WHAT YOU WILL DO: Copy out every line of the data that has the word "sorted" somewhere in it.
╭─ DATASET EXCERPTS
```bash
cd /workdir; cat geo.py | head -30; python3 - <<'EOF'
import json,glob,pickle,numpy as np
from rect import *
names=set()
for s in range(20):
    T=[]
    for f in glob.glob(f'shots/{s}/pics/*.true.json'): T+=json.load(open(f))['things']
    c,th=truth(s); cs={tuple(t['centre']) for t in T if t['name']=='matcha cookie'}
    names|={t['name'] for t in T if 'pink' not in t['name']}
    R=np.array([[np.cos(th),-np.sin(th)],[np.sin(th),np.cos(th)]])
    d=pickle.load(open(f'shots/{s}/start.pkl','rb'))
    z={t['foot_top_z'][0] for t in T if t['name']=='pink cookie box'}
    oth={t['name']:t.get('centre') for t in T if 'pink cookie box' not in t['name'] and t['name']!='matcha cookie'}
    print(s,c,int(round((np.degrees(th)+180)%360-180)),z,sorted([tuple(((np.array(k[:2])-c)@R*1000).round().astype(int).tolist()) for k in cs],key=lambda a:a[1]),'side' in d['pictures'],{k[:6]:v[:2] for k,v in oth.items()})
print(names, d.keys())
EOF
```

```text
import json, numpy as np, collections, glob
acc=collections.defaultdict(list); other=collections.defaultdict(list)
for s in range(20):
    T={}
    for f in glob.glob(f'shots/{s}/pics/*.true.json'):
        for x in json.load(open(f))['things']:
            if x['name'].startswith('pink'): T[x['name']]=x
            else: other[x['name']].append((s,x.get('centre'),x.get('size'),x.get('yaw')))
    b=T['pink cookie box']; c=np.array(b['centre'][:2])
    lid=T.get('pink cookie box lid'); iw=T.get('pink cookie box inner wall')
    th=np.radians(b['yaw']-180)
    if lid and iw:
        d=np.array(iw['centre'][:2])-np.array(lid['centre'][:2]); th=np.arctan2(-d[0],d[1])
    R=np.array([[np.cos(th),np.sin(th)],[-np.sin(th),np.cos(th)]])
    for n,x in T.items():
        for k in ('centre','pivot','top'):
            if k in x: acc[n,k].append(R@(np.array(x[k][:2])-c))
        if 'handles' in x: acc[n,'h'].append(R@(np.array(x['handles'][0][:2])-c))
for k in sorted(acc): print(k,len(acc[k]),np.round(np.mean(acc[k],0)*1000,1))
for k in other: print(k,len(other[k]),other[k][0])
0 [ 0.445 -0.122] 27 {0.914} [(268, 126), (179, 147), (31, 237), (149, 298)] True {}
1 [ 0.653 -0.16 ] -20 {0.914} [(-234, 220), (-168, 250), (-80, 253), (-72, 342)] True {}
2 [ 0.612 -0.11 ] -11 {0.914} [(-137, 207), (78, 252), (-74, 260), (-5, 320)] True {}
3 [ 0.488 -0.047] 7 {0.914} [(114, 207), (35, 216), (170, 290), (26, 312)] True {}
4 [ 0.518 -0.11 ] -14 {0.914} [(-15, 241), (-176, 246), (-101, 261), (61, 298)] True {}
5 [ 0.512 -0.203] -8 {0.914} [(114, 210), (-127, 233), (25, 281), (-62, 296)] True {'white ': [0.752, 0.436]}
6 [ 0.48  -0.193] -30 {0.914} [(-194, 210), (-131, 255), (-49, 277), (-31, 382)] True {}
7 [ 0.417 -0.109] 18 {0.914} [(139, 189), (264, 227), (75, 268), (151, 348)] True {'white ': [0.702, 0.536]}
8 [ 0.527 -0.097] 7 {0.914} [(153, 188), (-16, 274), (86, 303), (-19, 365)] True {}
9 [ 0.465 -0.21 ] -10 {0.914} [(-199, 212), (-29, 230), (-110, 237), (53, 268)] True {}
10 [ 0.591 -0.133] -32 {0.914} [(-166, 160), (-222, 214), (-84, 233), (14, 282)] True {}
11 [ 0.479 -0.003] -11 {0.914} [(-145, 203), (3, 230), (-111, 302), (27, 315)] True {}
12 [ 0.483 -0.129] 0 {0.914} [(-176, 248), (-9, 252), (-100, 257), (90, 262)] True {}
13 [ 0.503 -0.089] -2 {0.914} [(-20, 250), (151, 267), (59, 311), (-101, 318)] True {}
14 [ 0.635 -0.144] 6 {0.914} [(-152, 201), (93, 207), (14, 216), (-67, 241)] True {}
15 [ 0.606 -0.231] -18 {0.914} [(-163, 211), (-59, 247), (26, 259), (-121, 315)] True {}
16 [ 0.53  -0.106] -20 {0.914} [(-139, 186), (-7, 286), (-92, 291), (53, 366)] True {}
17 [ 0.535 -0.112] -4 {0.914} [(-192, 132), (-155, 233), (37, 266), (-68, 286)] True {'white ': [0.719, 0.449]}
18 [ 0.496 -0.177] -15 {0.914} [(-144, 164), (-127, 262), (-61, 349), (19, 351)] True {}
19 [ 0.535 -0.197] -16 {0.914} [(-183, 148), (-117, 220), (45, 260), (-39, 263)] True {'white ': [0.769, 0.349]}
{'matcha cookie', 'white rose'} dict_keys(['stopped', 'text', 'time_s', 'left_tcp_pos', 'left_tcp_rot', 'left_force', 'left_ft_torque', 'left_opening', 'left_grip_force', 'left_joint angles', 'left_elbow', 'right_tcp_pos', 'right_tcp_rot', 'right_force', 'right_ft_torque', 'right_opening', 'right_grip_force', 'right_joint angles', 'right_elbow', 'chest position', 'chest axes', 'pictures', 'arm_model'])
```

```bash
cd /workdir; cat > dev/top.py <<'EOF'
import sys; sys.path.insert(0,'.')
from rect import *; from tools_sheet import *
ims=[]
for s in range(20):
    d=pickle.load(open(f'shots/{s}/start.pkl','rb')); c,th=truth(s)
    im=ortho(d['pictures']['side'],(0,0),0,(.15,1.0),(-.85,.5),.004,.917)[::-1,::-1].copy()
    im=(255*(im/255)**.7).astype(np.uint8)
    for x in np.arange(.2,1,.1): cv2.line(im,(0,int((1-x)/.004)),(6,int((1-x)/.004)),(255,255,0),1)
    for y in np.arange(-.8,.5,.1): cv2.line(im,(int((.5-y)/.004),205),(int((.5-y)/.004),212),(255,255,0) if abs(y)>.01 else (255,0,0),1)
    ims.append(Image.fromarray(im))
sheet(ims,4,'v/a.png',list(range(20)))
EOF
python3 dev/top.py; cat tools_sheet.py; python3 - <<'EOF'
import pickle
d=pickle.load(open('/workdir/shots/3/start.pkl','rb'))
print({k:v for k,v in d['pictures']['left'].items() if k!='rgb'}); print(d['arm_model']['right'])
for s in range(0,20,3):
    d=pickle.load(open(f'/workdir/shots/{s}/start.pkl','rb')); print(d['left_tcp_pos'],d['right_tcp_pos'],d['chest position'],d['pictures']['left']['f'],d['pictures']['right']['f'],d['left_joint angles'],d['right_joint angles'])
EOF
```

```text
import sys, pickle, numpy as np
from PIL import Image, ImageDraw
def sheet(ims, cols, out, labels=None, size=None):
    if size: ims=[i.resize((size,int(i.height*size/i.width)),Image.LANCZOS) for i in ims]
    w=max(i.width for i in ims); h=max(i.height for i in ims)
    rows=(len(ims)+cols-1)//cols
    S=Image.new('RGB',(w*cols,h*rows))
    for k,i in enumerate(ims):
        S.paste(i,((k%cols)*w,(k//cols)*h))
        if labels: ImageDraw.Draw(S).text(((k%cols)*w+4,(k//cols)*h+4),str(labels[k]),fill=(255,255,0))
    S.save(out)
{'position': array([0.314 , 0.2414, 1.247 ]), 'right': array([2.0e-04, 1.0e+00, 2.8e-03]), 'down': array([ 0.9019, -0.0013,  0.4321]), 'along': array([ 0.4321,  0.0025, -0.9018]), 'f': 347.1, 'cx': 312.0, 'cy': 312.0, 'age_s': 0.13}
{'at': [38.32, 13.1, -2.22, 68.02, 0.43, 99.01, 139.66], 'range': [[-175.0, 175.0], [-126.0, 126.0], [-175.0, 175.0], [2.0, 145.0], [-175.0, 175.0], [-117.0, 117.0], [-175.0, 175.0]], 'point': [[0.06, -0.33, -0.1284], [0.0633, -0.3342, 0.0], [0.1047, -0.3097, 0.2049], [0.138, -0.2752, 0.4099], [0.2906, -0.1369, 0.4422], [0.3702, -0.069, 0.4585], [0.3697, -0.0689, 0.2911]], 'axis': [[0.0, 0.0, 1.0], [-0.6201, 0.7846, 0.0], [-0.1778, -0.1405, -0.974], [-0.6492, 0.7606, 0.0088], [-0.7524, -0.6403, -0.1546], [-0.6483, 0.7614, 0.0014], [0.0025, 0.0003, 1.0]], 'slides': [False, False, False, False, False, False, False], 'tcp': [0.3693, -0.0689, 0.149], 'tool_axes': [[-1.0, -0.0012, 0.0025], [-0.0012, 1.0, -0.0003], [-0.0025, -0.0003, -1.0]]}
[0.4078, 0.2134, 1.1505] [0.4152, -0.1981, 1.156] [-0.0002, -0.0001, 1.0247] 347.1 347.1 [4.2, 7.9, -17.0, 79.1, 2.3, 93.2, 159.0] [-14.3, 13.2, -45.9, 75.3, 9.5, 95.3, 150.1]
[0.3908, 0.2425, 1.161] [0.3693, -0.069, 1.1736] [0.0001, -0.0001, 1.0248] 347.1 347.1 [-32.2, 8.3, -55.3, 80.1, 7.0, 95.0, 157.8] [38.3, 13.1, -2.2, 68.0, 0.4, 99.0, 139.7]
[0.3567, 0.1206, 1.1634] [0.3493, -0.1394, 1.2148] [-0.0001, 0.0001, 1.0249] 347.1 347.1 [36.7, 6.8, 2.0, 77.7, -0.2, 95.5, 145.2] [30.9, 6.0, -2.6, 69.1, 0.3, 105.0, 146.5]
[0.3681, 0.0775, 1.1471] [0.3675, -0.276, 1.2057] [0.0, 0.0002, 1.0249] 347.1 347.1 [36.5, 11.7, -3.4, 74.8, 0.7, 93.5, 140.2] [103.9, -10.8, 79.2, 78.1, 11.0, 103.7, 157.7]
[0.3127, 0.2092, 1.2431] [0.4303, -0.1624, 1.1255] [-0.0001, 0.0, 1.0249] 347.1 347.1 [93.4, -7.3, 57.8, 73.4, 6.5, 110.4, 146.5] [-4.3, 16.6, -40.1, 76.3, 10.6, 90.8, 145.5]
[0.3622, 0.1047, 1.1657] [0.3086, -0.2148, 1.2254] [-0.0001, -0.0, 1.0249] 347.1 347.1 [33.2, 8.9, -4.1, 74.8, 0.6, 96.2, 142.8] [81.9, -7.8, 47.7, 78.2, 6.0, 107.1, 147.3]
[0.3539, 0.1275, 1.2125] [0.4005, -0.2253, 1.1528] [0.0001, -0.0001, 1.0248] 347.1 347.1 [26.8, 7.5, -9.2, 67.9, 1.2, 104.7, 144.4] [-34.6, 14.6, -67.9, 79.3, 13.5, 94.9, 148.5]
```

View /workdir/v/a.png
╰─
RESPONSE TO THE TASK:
    print(s,c,int(round((np.degrees(th)+180)%360-180)),z,sorted([tuple(((np.array(k[:2])-c)@R*1000).round().astype(int).tolist()) for k in cs],key=lambda a:a[1]),'side' in d['pictures'],{k[:6]:v[:2] for k,v in oth.items()})
for k in sorted(acc): print(k,len(acc[k]),np.round(np.mean(acc[k],0)*1000,1))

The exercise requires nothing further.